Lila yang takjub melihat kupu-kupu itu kemudian mengikutinya, meskipun ia tahu bahwa ia tidak seharusnya jauh-jauh dari tempat pertemuan. Dengan langkah kecilnya, Lila mulai mengikuti gerakan kupu-kupu, yang terbang dari satu bunga ke bunga lainnya. Kadang kupu-kupu itu hinggap sejenak di bunga-bunga taman, dan Lila berusaha mendekati dengan hati-hati, namun begitu ia mendekat, kupu-kupu itu akan terbang lagi.
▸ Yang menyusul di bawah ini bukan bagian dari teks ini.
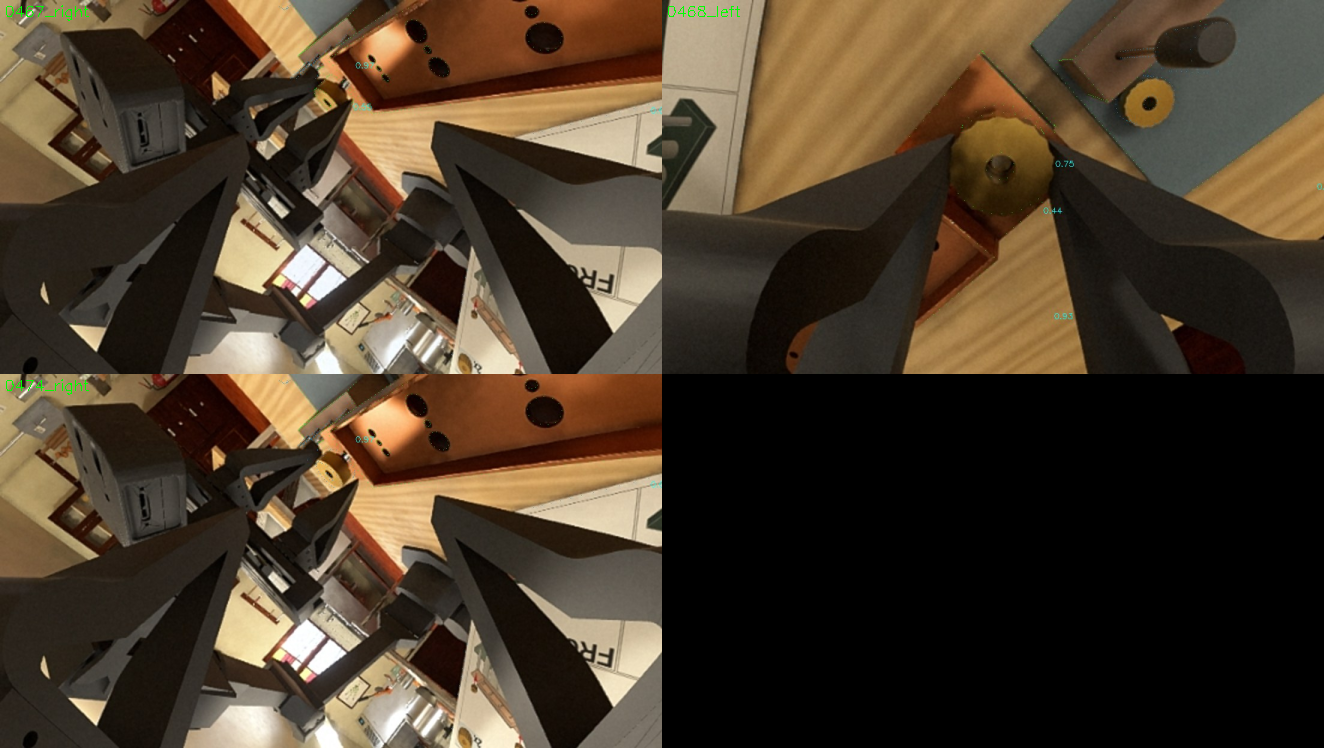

Lila tidak memperhatikan seberapa jauh ia telah berjalan, terlalu fokus pada keindahan kupu-kupu yang terus melayang di depannya. Ia melewati kebun sayur, taman kecil, dan rumah-rumah desa yang semakin menjauh di belakangnya. Waktu berlalu dan matahari semakin tinggi, namun Lila tetap tidak menyadari betapa jauh ia telah pergi dari kediaman kepala desa.
Ketika kupu-kupu akhirnya terbang hingga keluar desa ke arah hutan yang lebih lebat, Lila semakin penasaran dan terus mengikuti. Dia melangkah lebih jauh ke dalam hutan, dan kedekatannya dengan kupu-kupu membuatnya semakin tidak sadar akan lingkungan sekelilingnya. Suara-suara hutan yang samar-samar mulai terdengar, dan bau tanah yang lembap menyentuh hidungnya.
Kupu-kupu itu akhirnya terbang tinggi ke langit dan menghilang dari pandangan Lila. Pada saat itu, Lila baru tersadar dari keterpikatannya dan melihat sekelilingnya. Hutan yang lebat dengan pepohonan tinggi dan semak-semak yang rapat kini mengelilinginya. Lila merasa ketakutan dan mulai cemas saat menyadari bahwa ia berada jauh dari desa dan kediaman kepala desa.